The destruction of an Il-20M radio-electronic surveillance aircraft with 15 crew members in the late evening of September 17 was not the worst tragedy in the records of the three years long Russian military intervention in Syria but it is perhaps the most difficult one to explain away.
It was not a technical fault, like with the crash of Antonov-26 transport plane on March 6, which claimed 32 lives, but a surface-to-air S-200 missile fired by the Syrian air defense that brought the plane down. In the morning of September 18, Russian Defense Ministry produced the first explanation of this disaster putting the blame squarely on the Israeli Air Force, which allegedly used the slow-moving Russian turboprop plane as a cover for the strike deliver by four F-16 fighters. It took Israel a few days to disprove this accusation, which has left many awkward questions for the Russian command regarding the real responsibility for the case of “friendly fire”. What complicates this blame game is the conjunction of four setbacks in the execution of Russian intervention.
THE FIRST ONE had happened a day prior to the missile hit on the Il-20M, which according to the Russian Defense Minister Sergei Shoigu, performed an intelligence gathering mission over the rebel-controlled Idlib province. A massive offensive by the al-Assad forces on this last remaining “de-escalation zone”, into which various rebel groups, including the remnants of al-Qaeda, had retreated, was set to be launched, when it was suddenly called off. Russian propaganda had delivered many virtual salvos on this “seat of terrorism”, and the pro-Kremlin commentators took much pains to explain the change of plans. The reason for the awkward back-pedaling was the firm stance of Turkish President Recep Tayyip Erdogan, who met with President Vladimir Putin in Sochi after the fruitless tri-lateral summit in Tehran and explained in no uncertain terms that Idlib was off limits for the al-Assad regime. In Putin’s geopolitical designs, the strategic partnership with Turkey is of greater importance than another “victory” in Syria, which cannot generate much domestic enthusiasm.
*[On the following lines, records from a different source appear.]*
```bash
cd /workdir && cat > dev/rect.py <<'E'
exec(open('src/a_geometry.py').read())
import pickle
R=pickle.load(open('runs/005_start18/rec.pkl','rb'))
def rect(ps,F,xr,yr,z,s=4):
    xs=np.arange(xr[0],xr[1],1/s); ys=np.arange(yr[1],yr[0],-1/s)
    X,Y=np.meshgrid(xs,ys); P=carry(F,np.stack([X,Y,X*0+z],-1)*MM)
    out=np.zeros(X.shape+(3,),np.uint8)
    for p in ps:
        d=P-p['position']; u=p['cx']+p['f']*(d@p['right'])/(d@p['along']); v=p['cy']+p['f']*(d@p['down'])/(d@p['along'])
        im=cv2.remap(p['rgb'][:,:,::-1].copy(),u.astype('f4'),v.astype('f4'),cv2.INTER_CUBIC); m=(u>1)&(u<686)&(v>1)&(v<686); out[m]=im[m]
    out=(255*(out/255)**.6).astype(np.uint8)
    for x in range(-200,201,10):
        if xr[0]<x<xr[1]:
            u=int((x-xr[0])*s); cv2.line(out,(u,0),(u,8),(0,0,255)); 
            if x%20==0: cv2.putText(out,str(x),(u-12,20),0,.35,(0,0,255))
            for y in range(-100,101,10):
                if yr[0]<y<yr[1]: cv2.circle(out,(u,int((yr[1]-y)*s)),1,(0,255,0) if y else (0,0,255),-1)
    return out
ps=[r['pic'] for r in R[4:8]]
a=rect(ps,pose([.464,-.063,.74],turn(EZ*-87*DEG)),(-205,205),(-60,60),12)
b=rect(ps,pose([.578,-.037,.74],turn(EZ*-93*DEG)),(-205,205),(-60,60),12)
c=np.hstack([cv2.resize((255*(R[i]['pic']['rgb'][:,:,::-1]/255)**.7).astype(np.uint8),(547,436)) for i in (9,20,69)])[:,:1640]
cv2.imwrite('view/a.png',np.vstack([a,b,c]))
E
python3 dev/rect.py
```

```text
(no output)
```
THE SECOND SETBACK affected Russia’s relations with Israel, and Shoigu’s statement about its full responsibility for the tragedy and the forthcoming “adequate responsive measures” was tough beyond reason. It triggered an instant wave of “patriotic” and explicitly anti-Israeli hysterics in the official and social media, and Putin had to expend political capital for calming down the aggressive emotions. General Amikam Norkin, Commander of the Israeli Air Force, presented in Moscow an extensive report on the incident, which left no doubt about the clean execution of the Israeli air strike, but for many Russians such technical details are of little relevance. Shoigu is perfectly aware of this public eagerness to blame Israel, so he persisted with this politically shrewd stance, even if he delivered Putin into a “lose-lose” situation, in which the telephone conversation with Israeli Prime Minister Benjamin Netanyahu was only a means of damage limitation.
The sum total of these developments amounts to a profound undermining of the strategic rationale for the Russian military intervention in Syria. Putin declared it victorious so many times that he cannot possibly admit a failure, but neither can he justify an expansion necessary for reversing the trend of accumulating setbacks and mounting losses. He seeks cultivate the strategic partnership with Turkey, wants to preserve ties with Israel (against the preferences of his top brass), and certainly cannot afford the risk of a direct military clash with the USA. He cannot fail to see that the al-Assad regime is an expensive liability, which entangles Russia with the sticky Iranian connection. In the domestic arena, the waste of resources and lives in the far-away Syria has become a focus of discontent driven by the falling incomes and shrinking social benefits. Moscow cannot afford another setback in the unprofitable Syrian enterprise and cannot prevent it in the mutating war, mismanaged by its irreconcilable partners.